Il pense qu’il faut sortir d’un vocabulaire économique qui nous empêche de voir ce qui se passe dans le réel. Ainsi en est-il, pour lui, de la notion d’emploi, qui passe à côté du fait que la valeur se crée dans ce qui donne un sens à notre vie. Aujourd’hui il est possible de produire plus avec moins de travail ; avec les techno-sciences nous pouvons produire de plus en plus de richesses tout en réduisant les coûts et les efforts humains nécessaires.
Raphaël Liogier propose notamment trois pistes permettant de transformer l’ensemble de la société où l’accroissement de la prospérité n’aille pas de pair avec l’accroissement de l’exclusion :

– un revenu d’existence, à un haut niveau financier, permettant à toutes-tous de se distinguer non sur la base de contraintes mais sur la base de désirs ;

– la remise en cause d’un droit du travail fondé sur les diversités d’emplois et non sur le développement d’un champ d’activités multiples ;

– des mesures fiscales : impôt progressif sur le capital, abolition de l’impôt sur le revenu, recomposition de la TVA dans le sens d’une TVA vraiment sociale et écologique.

Raphaël LIOGIER est philosophe, professeur à Sciences Po Aix-en-Provence et, à Paris, au Collège international de philosophie. Ses recherches portent sur les croyances, la globalisation, la laïcité, les conséquences éthiques et sociales de l’évolution des technosciences. Il a publié récemment :  Sans emploi. Condition de l’homme post-industriel (Les Liens qui Libèrent, 2016)

Fin du travail ou plein emploi ? (2)

Mots-clés : Chômage, Pauvreté, Productivité, Temps de travail

22 Mars 2017 • Sabina ISSEHNANE

Fin du travail ou plein emploi ? Une rencontre débat avec Raphaël Liogier et Sabina ISSEHNANE  dans le cadre du cycle des séminaires FACE AUX GRANDES TENDANCES DU CAPITALISME CONTEMPORAIN QUE PEUT ETRE AUJOURD’HUI UNE POLITIQUE « A GAUCHE » ? 10ème séminaire

Sabina Issehnane est économiste. Elle constate que beaucoup d’affirmations faites par certains économistes (l’informatisation entraîne des gains de productivité, le chômage est une conséquence de ces gains de productivité…) n’ont pas, dans les faits, été constatées voire ont été démenties. Les « Trente Glorieuses » ont  été une période à la fois de gains de productivité et de plein emploi.
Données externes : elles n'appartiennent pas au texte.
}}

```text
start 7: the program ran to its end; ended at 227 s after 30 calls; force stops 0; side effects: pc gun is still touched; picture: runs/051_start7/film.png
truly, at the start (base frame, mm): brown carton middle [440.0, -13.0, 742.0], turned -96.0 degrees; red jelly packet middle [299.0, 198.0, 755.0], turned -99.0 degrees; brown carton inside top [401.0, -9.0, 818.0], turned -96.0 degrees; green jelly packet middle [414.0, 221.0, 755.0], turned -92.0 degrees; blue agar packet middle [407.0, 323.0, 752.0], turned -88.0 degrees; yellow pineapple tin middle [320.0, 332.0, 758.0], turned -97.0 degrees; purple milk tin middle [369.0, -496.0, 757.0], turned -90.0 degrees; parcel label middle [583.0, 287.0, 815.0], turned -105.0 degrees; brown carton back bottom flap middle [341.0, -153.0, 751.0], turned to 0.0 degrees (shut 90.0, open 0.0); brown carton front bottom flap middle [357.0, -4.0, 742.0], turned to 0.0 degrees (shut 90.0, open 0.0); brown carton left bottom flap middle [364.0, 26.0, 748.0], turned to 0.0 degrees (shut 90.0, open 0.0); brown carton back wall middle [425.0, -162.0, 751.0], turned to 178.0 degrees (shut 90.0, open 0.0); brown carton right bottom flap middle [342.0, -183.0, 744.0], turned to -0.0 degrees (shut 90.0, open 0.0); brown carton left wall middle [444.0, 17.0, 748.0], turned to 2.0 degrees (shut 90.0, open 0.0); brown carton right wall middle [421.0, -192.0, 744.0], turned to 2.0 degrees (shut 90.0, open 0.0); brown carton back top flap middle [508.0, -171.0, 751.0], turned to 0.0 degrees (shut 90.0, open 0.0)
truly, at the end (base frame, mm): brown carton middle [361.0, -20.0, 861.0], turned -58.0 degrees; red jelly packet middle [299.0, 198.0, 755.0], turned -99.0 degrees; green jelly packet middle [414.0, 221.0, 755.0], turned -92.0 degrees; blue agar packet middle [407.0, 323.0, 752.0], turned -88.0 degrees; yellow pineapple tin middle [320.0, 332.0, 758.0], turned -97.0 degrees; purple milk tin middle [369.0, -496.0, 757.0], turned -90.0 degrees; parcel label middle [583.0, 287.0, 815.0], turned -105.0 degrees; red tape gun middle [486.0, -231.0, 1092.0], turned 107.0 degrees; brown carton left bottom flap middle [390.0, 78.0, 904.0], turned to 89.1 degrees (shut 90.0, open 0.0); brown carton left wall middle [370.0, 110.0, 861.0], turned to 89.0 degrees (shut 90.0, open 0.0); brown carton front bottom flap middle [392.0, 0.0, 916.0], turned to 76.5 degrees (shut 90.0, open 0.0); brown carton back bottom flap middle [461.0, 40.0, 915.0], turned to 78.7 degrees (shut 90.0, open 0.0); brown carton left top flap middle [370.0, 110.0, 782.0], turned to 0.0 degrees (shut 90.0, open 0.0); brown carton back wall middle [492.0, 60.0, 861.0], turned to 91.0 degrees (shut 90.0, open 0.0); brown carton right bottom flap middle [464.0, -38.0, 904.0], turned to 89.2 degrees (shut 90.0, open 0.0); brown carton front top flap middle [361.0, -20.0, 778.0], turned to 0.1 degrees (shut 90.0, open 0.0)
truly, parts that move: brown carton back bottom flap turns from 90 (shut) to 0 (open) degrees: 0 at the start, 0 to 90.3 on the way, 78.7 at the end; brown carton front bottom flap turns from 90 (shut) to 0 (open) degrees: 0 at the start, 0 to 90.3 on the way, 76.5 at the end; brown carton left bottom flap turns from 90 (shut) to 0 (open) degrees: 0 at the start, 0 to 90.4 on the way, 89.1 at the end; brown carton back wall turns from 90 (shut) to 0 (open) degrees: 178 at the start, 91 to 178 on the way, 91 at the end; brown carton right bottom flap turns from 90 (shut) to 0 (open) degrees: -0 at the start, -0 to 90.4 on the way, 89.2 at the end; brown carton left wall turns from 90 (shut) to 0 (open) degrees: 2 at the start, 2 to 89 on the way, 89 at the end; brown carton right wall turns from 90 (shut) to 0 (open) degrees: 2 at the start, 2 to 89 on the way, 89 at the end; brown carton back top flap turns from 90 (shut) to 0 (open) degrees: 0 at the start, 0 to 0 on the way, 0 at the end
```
Dans les deux derniers siècles la productivité du travail a été multipliée par trente, la production par vingt-six, et la durée individuelle du travail a été divisée par deux.
L’avenir est donc pour le moins incertain !
Et le présent nous montre que le chômage n’est pas lié à l’accroissement de la productivité mais plutôt au partage de la valeur ajoutée qui s’est fait en faveur du capital et au détriment du travail.

Aujourd’hui la question est de savoir comment diviser le travail : de manière individuelle (contrats courts, précaires, temps partiels…) avec accroissement de la pauvreté, ou partage collectif via une régulation collective du temps de travail : abaissement de l’âge légal du départ à la retraite, diminution de la durée hebdomadaire du travail, augmentation des congés payés…

Certes l’emploi peut être source d’aliénation, mais il est aussi facteur d’émancipation dans la mesure où il permet à chacun.e de subvenir à ses besoins.

Au-delà de toutes ces questions se pose donc l’enjeu du projet de société que l’on veut construire.

Sabina ISSEHNANE est maître de conférences à l’Université Rennes 2 et chercheure associée au Centre d’études de l’emploi. Ses domaines de recherche sont l’économie du travail et l’économie de l’éducation, plus particulièrement l’insertion des jeunes, les transitions formation-emploi, les politiques de l’emploi et de formation professionnelle. Elle est coauteure de Le plein emploi, c’est possible ! (Syllepse, 2016).

Temps de travail et temps sociaux

Mots-clés : loisirs, Temps de travail, Temps partiel

Novembre-Décembre 2016 • Michel Lallement

Objet polémique par excellence, le temps de travail est le siège d’un paradoxe majeur. Alors même que le fait de posséder un emploi demeure l’une des préoccupations centrales des français, le temps que, dans notre existence, nous consacrons aux activités productives n’a jamais semblé aussi restreint. Il se trouve en effet que même si la durée réservée aux occupations professionnelles a diminué, le temps de travail demeure déterminant des rythmes qui structurent notre vie sociale. La raison en est simple. Nous sommes débiteurs d’une histoire, celle du capitalisme en l’occurrence, où le travail a toujours tenu un rôle majeur. Depuis les premières réglementations au XIXème siècle jusqu’au passage aux 35 heures en 2000, l’histoire du temps de travail en France pourrait être assimilée à celle d’une longue et patiente conquête vers toujours davantage de temps libre. Le constat d’une baisse tendancielle du temps de travail ne signifie que tous les travailleurs en ont pareillement bénéficié. La durée du travail demeure même en réalité un critère de distinction sociale extrêmement marquant. Le temps partiel reste en la matière un puissant facteur de discrimination. Temps de travail, temps des loisirs et temps du travail domestique ont évolué vers plus de flexibilité, moins de collectif et un partage du travail domestique même si de puissants mécanismes sociaux continent à faire obstacle à une parfaite égalité des genres.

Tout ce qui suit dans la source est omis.